There’s no mounted rule for saying how nicely a given question ought to run — all of it will depend on what the question itself is doing, how steadily that question goes to be executed, the sources you’ve accessible, and the way a lot time you need to put money into it.

So, say you’ve obtained a question that takes 10 seconds to finish, and also you need this faster. If you will get that working in 1 second, then that’s a reasonably first rate enchancment. That will or will not be your goal although — in a variety of conditions, a 1-second question will nonetheless be deemed too gradual. So that you spend extra time on it and get it working in 500 milliseconds. Once more, an excellent enchancment. There’s nonetheless room to enhance although. You’ll must resolve how far more time you need to make investments on this — is it price spending extra time to get this all the way down to 10 milliseconds? Or, given how steadily this question runs, or the way it suits in with the broader answer, perhaps 500 milliseconds is suitable for now.

That is possible a choice you might want to contain the broader crew in, particularly in case you’ve obtained a product crew who’re liable for the deliverability of your answer, and have outlined non-functional necessities that relate to hurry and response occasions.

Hopefully, they’ll have a good suggestion as to the wants of your customers, in order that they’ll have the ability to measure up the advantages of additional optimization in opposition to creating different options that may be within the backlog/board. This can be an excellent case for elevating technical debt, the place if you understand there’s a greater answer that may make one thing run loads sooner, however you possibly can solely afford an interim answer proper now, then you possibly can take into account elevating this as debt to be handled in some unspecified time in the future sooner or later. See my other article about technical debt for a deeper dialogue on how technical debt can work.

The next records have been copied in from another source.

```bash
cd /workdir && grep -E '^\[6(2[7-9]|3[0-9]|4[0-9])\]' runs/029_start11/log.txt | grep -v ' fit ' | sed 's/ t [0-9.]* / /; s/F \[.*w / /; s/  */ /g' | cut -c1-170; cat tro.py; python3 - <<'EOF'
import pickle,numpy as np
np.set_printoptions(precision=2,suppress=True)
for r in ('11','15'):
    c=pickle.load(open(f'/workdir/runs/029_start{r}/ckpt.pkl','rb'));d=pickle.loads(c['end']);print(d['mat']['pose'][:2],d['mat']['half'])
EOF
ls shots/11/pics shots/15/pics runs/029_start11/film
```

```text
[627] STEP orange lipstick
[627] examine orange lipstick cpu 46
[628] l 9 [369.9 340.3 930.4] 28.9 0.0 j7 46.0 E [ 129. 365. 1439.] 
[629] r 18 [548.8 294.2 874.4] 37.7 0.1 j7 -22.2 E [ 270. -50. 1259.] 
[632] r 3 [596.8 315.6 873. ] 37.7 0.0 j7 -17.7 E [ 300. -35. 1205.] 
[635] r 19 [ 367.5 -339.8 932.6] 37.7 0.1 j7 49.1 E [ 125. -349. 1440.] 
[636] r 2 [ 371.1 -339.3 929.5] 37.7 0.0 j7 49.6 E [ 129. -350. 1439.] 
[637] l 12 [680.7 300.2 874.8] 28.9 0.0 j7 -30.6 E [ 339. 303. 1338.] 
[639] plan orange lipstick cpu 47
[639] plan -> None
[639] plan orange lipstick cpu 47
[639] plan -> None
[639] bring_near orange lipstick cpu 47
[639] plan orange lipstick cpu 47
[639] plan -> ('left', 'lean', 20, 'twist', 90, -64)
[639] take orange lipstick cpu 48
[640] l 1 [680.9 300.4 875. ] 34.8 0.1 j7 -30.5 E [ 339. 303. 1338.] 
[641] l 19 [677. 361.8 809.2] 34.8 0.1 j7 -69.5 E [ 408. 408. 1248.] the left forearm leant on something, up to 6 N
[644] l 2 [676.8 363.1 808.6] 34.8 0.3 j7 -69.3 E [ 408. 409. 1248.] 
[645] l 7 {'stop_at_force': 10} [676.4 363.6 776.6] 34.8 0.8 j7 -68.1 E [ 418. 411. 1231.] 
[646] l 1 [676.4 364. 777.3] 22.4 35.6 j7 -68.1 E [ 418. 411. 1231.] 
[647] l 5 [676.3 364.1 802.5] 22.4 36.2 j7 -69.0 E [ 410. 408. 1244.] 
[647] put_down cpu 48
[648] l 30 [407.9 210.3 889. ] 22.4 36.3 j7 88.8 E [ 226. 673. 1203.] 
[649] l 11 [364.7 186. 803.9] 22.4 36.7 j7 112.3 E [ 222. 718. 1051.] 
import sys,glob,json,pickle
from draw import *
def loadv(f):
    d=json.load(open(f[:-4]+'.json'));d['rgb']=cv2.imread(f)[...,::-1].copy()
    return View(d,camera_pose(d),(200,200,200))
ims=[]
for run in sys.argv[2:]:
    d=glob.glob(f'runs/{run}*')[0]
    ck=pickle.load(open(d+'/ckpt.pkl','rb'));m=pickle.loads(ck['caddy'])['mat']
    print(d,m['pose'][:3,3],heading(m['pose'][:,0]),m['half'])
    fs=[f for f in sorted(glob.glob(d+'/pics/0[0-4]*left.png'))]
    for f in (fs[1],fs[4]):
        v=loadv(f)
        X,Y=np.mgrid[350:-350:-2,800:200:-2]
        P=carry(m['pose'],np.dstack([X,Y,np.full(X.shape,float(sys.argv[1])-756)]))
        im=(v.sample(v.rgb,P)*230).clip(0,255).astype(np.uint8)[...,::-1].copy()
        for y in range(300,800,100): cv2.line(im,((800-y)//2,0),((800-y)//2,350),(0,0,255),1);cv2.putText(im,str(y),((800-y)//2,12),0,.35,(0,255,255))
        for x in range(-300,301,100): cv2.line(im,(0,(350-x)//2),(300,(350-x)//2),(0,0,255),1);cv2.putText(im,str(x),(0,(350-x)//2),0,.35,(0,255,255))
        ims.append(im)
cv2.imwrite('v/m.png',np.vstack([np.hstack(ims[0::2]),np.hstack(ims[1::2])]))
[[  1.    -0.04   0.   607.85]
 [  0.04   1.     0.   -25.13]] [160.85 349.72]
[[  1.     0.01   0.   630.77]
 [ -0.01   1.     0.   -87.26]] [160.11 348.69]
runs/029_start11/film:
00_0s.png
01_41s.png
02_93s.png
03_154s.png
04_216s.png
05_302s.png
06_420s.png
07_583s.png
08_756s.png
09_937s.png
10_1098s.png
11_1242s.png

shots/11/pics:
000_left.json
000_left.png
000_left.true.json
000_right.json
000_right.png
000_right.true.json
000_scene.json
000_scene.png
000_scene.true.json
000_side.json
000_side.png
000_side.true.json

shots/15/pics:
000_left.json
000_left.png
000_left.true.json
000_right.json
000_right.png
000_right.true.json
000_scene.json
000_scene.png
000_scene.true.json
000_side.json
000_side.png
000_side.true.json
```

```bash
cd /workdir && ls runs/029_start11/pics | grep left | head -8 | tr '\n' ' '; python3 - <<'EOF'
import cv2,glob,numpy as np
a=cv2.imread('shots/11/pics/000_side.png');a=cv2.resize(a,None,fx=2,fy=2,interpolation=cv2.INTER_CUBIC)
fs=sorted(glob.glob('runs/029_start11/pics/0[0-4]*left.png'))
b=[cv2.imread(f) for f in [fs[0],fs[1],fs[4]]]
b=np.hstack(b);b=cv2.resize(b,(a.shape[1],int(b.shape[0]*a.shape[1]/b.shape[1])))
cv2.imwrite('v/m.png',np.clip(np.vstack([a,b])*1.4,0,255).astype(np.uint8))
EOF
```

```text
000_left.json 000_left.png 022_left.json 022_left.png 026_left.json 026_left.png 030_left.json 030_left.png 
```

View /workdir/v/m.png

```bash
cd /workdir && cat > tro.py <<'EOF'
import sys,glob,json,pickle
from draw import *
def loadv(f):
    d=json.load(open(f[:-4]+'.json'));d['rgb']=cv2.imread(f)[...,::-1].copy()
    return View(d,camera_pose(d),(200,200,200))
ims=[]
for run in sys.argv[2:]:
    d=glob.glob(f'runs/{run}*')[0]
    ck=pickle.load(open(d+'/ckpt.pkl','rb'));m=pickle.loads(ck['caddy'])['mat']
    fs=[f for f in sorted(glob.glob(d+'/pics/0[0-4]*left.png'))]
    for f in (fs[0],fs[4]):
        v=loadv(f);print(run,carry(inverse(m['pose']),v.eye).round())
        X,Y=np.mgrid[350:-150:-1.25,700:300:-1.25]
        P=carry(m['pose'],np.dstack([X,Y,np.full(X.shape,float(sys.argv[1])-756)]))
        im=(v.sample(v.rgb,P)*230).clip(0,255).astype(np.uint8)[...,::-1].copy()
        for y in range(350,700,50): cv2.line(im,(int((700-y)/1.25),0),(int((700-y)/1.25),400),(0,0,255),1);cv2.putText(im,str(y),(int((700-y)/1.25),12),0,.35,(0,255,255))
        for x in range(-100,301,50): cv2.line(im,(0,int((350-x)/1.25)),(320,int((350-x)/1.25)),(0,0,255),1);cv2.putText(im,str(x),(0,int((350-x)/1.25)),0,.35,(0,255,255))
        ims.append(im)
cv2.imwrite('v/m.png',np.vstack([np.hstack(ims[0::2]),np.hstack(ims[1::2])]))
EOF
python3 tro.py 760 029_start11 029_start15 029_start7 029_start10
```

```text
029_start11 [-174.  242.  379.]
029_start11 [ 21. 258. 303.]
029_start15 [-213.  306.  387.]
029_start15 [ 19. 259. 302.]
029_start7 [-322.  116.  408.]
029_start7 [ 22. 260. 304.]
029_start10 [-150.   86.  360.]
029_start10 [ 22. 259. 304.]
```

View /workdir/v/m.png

On this article, we’ve talked about what an optimization course of seems like, and highlighted a typical thought course of {that a} developer would possibly undergo to optimize a question.

We’ve additionally talked about the way it’s essential to resolve how far you need your optimization to go — clearly, you need all the things to run as fast as potential, however keep in mind that in some unspecified time in the future it’s going to take an exponential quantity of effort to shave just a few extra milliseconds off that question, so you might want to study to attract a line below optimization and say that it’s adequate for now.

Optimization work will be extremely rewarding, and personally, it’s one among my favourite points of being a developer. Even in simply developing with the trivial examples above, I’ve actually loved going via the motions of constructing a gradual question run in a fraction of the time. It’s not one thing everybody enjoys, however in case you get within the zone for doing optimization work, you’ll rapidly end up all the time looking out for different issues to optimize and make faster!